I looked out of the window, and when he saw me, the driver, who always treated me like a gentleman and not the bumpkin I was, waved up at me. I returned the greeting. Sitting on the passenger seat was his daughter, Cristina, a creature of pale skin and well-defined lips who was a couple of years older than me and had taken my breath away ever since I saw her the first time Vidal invited me to visit Villa Helius.

‘Don’t stare at her so much; you’ll break her,’ mumbled Vidal behind my back.

I turned round and met with the Machiavellian face that Vidal reserved for matters of the heart and other noble parts of the body.

‘I don’t know what you’re talking about.’

‘Never a truer word spoken,’ replied Vidal. ‘So, what are you going to do about tonight?’

I read the note once again and hesitated.

‘Do you frequent this type of venue, Don Pedro?’

‘I haven’t paid for a woman since I was fifteen years old and then, technically, it was my father who paid,’ replied Vidal without bragging. ‘But don’t look a gift horse in the mouth…’

‘I don’t know, Don Pedro…’

‘Of course you know.’

Vidal patted me on the back as he walked towards the door.

‘There are seven hours left to midnight,’ he said. ‘You might like to have a nap and gather your strength.’

I looked out of the window and saw him approach the car. Manuel opened the door and Vidal flopped onto the back seat. I heard the engine of the Hispano-Suiza deploy its symphony of pistons. At that moment Cristina looked up towards my window. I smiled at her, but realised that she didn’t remember who I was. A moment later she looked away and Vidal’s grand carriage sped off towards its own world.

3

In those days, the street lamps and illuminated signs of Calle Nou de la Rambla projected a corridor of light through the shadows of the Raval quarter. On either pavement, cabarets, dance halls and other ill-defined venues jostled cheek by jowl with all-night establishments that specialised in arcane remedies for venereal diseases, condoms and douches, while a motley crew, from gentlemen of some cachet to sailors from ships docked in the port, mixed with all sorts of extravagant characters who lived only for the night. On either side of the street, narrow alleyways, buried in mist, housed a string of brothels of ever-decreasing quality.

El Ensueño occupied the top storey of a building. On the ground floor was a music hall with large posters depicting a dancer clad in a diaphanous toga that did nothing to hide her charms, holding in her arms a black snake whose forked tongue seemed to be kissing her lips.

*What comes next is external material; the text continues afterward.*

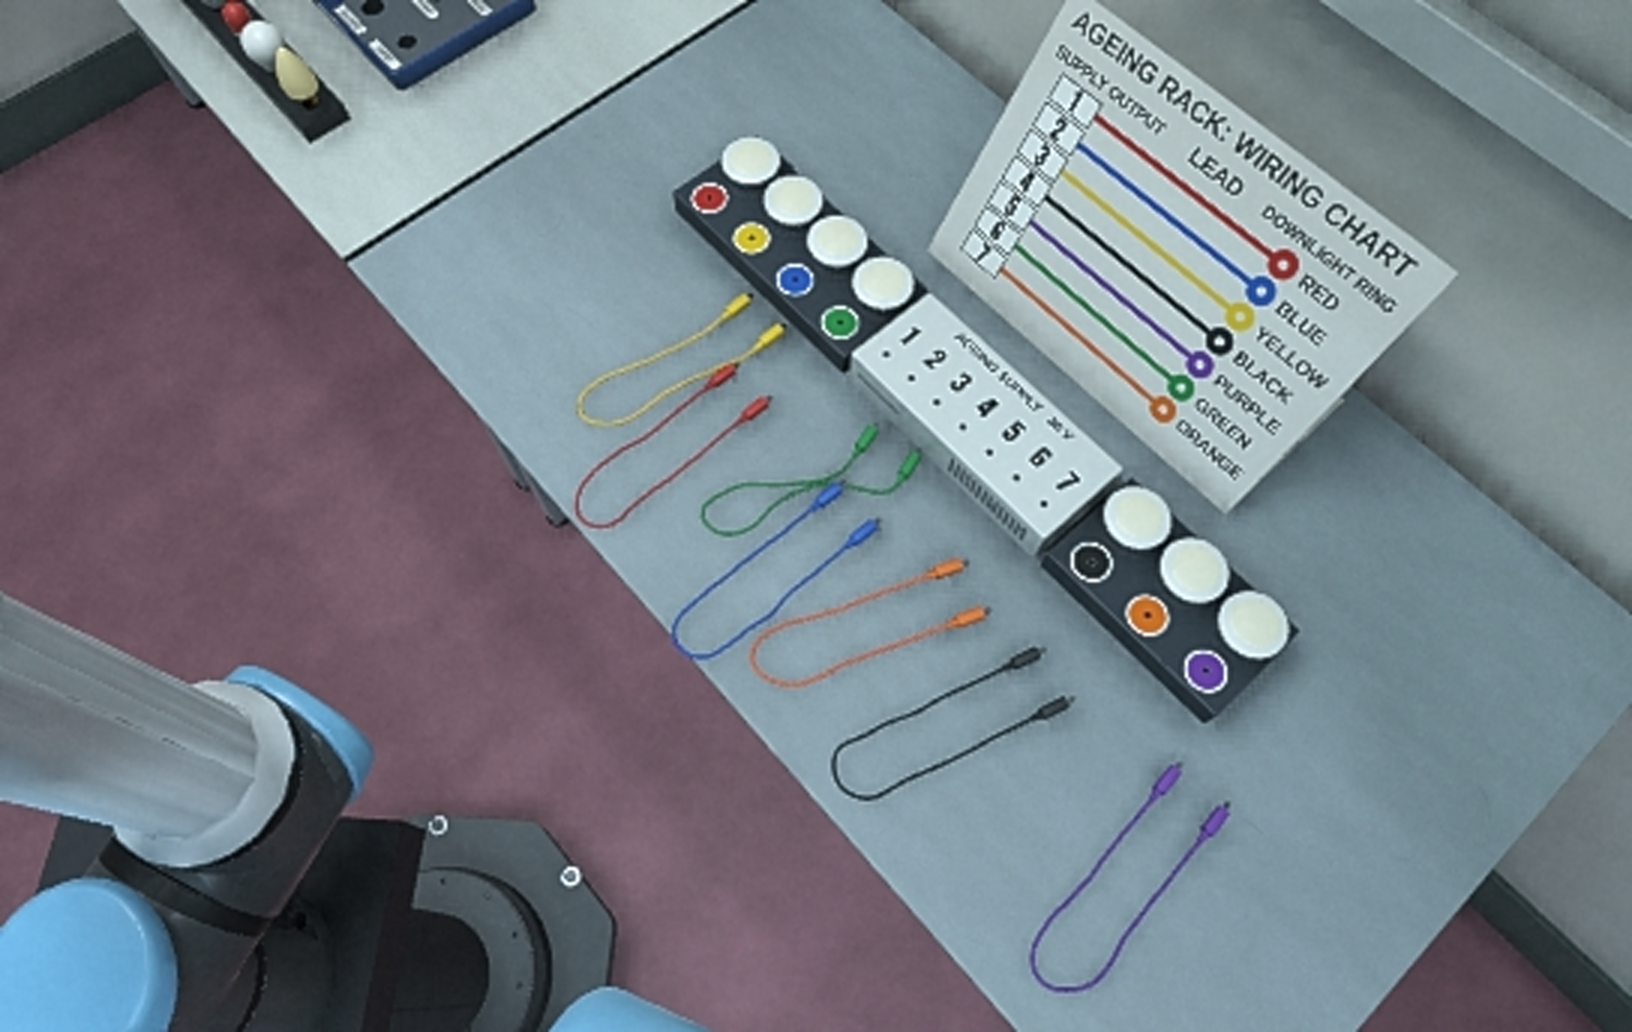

‘Eva Montenegro and the Tango of Death’, the poster announced in bold letters. ‘The Queen of the Night, for six evenings only – no further performances. With the guest appearance of Mesmero, the mind reader who will reveal your most intimate secrets.’

Next to the main entrance was a narrow door behind which rose a long staircase with its walls painted red. I went up the stairs and stood in front of a large carved oak door adorned with a brass knocker in the shape of a nymph wearing a modest clover leaf over her pubis. I knocked a couple of times and waited, shying away from my reflection in the tinted mirror that covered most of the adjoining wall. I was debating the possibility of hotfooting it out of the place when the door opened and a middle-aged woman, her hair completely white and tied neatly in a bun, smiled at me calmly.

‘You must be Señor David Martín.’

Nobody had ever called me ‘señor’ in all my life, and the formality caught me by surprise.